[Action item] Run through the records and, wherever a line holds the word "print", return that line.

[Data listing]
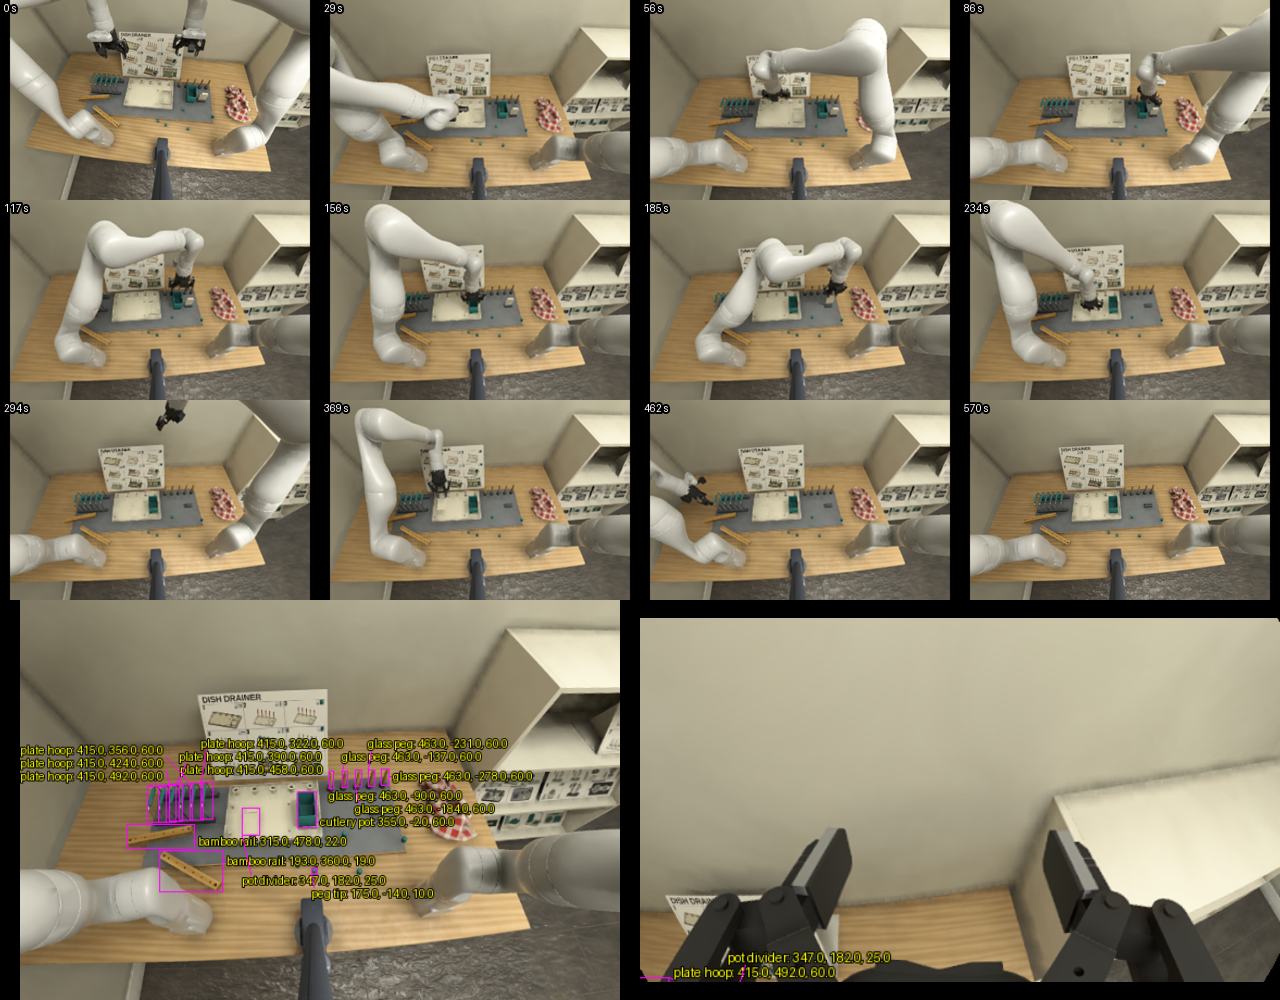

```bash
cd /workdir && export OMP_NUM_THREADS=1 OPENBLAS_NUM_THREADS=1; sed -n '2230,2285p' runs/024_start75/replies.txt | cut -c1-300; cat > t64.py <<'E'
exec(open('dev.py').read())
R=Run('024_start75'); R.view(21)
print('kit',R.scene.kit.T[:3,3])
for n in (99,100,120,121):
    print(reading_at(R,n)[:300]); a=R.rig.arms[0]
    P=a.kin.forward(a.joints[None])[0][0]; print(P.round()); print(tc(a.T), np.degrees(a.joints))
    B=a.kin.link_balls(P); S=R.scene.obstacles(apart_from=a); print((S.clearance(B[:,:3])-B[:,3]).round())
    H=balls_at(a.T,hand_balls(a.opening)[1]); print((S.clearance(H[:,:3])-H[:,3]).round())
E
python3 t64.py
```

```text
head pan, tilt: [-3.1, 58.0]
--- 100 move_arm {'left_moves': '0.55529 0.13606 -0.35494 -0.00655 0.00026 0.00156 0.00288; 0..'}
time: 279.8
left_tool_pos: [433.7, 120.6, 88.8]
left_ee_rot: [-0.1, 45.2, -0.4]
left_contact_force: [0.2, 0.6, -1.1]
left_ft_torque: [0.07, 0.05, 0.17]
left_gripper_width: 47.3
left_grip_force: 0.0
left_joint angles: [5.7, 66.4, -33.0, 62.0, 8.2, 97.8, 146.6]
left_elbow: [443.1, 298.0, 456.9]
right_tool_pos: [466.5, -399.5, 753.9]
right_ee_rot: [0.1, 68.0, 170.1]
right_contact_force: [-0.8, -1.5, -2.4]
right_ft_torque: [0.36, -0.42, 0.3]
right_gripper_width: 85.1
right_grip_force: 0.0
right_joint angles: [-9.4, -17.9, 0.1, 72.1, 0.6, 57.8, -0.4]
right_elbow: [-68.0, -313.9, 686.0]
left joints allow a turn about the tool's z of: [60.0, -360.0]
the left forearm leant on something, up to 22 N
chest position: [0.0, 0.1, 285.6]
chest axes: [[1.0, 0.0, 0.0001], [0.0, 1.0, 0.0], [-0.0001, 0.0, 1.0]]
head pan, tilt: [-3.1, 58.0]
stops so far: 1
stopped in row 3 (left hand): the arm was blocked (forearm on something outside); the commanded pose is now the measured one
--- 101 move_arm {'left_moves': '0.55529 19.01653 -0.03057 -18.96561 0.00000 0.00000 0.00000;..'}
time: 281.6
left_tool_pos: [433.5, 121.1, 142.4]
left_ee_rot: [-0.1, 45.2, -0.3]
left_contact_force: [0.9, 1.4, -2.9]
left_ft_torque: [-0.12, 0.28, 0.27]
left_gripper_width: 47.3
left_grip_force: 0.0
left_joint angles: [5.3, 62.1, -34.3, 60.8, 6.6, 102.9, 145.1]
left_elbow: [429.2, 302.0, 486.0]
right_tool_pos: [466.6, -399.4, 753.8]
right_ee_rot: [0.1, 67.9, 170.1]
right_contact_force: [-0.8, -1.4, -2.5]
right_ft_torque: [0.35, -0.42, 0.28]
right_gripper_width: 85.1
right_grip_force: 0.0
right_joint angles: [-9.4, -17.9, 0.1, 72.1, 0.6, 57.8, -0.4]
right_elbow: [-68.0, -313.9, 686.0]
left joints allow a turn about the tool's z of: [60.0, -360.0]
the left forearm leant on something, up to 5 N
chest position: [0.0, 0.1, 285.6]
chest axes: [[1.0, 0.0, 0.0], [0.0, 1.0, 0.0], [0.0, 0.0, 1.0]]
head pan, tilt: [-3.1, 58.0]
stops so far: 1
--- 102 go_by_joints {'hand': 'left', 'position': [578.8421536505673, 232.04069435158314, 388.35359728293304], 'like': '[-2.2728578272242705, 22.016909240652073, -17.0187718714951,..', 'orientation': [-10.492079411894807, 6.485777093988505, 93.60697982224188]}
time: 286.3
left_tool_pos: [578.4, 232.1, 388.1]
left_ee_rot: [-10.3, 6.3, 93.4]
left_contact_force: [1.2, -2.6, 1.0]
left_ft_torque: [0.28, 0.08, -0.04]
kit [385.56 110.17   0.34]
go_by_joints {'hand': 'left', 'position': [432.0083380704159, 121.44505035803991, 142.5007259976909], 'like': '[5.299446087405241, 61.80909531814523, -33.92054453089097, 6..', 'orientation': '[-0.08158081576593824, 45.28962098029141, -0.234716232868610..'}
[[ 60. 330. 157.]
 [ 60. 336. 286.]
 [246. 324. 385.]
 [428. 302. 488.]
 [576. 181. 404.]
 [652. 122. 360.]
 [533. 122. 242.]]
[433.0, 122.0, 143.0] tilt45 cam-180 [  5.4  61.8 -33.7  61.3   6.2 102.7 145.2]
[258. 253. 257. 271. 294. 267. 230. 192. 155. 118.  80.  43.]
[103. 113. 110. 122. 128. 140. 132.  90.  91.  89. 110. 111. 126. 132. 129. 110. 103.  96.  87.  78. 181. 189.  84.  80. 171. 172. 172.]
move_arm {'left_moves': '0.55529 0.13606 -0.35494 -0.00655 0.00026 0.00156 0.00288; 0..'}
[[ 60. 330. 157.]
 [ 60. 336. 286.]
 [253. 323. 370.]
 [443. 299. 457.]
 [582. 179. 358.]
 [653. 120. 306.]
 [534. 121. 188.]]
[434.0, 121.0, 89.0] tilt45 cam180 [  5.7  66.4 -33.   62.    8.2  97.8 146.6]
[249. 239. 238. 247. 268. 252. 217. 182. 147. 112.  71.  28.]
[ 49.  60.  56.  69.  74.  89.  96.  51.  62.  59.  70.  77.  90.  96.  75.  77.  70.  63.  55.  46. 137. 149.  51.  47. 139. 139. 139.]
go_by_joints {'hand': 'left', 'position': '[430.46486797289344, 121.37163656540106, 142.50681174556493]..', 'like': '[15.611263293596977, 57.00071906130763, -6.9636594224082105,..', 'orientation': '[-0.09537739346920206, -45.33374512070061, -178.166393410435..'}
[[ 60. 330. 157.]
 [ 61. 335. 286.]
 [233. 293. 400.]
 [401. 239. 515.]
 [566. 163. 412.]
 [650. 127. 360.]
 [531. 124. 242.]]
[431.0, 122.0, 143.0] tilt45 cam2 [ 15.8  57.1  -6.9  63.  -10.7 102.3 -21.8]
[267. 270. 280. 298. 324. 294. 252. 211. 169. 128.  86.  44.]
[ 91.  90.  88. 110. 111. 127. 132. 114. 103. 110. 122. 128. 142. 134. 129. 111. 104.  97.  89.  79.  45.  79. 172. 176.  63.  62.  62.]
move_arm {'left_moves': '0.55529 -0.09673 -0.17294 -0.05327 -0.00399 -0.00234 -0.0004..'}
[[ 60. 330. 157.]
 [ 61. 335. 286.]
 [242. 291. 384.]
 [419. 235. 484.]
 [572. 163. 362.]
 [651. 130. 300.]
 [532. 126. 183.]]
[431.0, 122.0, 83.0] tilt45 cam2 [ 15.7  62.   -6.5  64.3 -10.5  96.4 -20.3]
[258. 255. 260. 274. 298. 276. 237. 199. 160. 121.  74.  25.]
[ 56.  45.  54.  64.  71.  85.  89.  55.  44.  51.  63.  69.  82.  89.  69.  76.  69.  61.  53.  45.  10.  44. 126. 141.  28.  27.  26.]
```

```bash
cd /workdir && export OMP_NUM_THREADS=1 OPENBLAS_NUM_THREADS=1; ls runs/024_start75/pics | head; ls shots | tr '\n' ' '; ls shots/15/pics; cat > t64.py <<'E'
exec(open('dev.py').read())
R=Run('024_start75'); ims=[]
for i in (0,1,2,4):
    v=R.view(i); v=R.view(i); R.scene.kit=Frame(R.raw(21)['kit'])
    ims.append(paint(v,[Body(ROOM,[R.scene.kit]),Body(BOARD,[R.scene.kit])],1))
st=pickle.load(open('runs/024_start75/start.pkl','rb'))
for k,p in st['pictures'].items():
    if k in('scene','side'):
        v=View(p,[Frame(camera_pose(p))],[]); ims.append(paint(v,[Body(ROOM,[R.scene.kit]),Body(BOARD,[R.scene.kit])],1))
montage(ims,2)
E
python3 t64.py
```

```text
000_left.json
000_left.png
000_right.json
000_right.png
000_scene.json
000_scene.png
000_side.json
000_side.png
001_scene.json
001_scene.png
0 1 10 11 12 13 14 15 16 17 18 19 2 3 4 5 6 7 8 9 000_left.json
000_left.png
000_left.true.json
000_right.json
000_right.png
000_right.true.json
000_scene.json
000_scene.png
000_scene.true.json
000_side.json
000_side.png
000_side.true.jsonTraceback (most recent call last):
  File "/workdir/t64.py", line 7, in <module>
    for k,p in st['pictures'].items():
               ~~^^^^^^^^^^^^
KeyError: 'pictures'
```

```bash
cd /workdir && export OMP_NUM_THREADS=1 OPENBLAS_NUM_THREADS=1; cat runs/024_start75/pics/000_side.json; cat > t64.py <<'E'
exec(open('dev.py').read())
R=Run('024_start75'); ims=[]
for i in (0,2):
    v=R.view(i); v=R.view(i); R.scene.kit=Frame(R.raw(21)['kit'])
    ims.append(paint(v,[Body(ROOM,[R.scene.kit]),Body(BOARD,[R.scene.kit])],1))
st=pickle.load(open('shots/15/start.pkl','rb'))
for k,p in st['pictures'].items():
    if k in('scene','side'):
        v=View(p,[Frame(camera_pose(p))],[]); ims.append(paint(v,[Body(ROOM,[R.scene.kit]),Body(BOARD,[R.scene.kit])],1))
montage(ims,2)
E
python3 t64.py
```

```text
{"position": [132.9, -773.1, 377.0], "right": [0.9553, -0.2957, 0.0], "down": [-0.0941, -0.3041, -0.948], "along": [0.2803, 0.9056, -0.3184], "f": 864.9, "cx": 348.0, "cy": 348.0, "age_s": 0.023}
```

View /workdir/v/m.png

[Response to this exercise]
print('kit',R.scene.kit.T[:3,3])
    print(reading_at(R,n)[:300]); a=R.rig.arms[0]
    P=a.kin.forward(a.joints[None])[0][0]; print(P.round()); print(tc(a.T), np.degrees(a.joints))
    B=a.kin.link_balls(P); S=R.scene.obstacles(apart_from=a); print((S.clearance(B[:,:3])-B[:,3]).round())
    H=balls_at(a.T,hand_balls(a.opening)[1]); print((S.clearance(H[:,:3])-H[:,3]).round())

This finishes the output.